MissionsFest Dinner 2006

Holistic Homemaking, by Cindy Judge

 

 

If you missed the Women's MissionsFest Dinner, you will want to read what Cindy Judge, our Global & Local Outreach Director, had to say about "Holistic Homemaking."   

 

"First I’d like to look at the title I gave this talk. Holistic Homemaking…I  like the word “homemaking.” I really do. To me it doesn’t reflect house-work…like making beds or dusting floors. To give you a bit of background, I have had this funny thing in my head for years now, about what we call ourselves as women.

 

Let me take you back, I was single in the early 70’s, some of you remember those years. After college I joined the staff of a campus ministry, Campus Crusade for Christ (CCC). I was with CCC for four years at two university campuses, places where what women were being called was very important. During those years, I met this wonderful medical student in our ministry.

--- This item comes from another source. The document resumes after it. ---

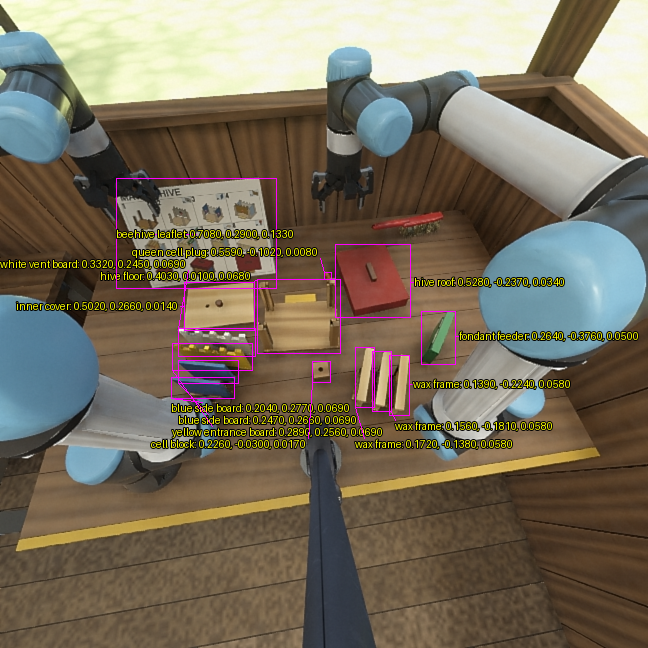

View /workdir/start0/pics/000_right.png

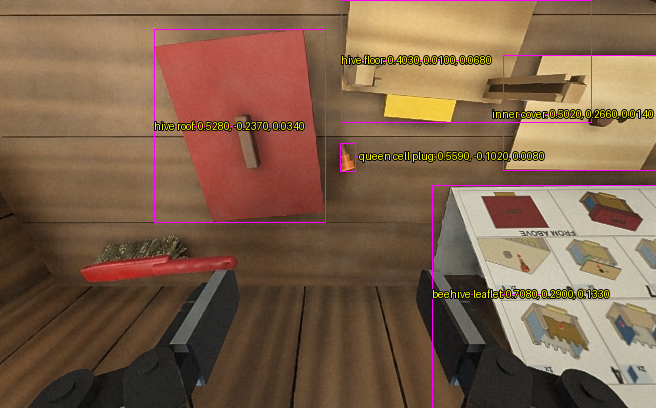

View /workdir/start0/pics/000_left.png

We weren’t supposed to date students, you understand, but he was a graduate student. We married and a few years later we had our first daughter and I was able to stay home. That’s when the title for what a woman at home was called became really important to me.

 

One thing I never wanted to be called was a housewife. I would hear that term and wonder, is that something anyone would want to be called? Am I a wife… associated with a house? Am I married to a house? That just didn’t sit well with me.

 

Now there’s that other word… homemaker? Home-making, I would suggest that is a much better term…for all women, not just married ones. We are homemakers. Homemaking….making a house a home. That’s how I took it. It seemed much more honoring. That word is actually talking about an art…making a house a home.

 

The image we carry for certain words differ from woman to woman, maybe generation to generation. I would like us to think about being a homemaker. Homemaking takes lots of energy and creativity to make a house, a home. We can put our energies into it. We need lots of wisdom and insight and God’s direction to make a house…a home.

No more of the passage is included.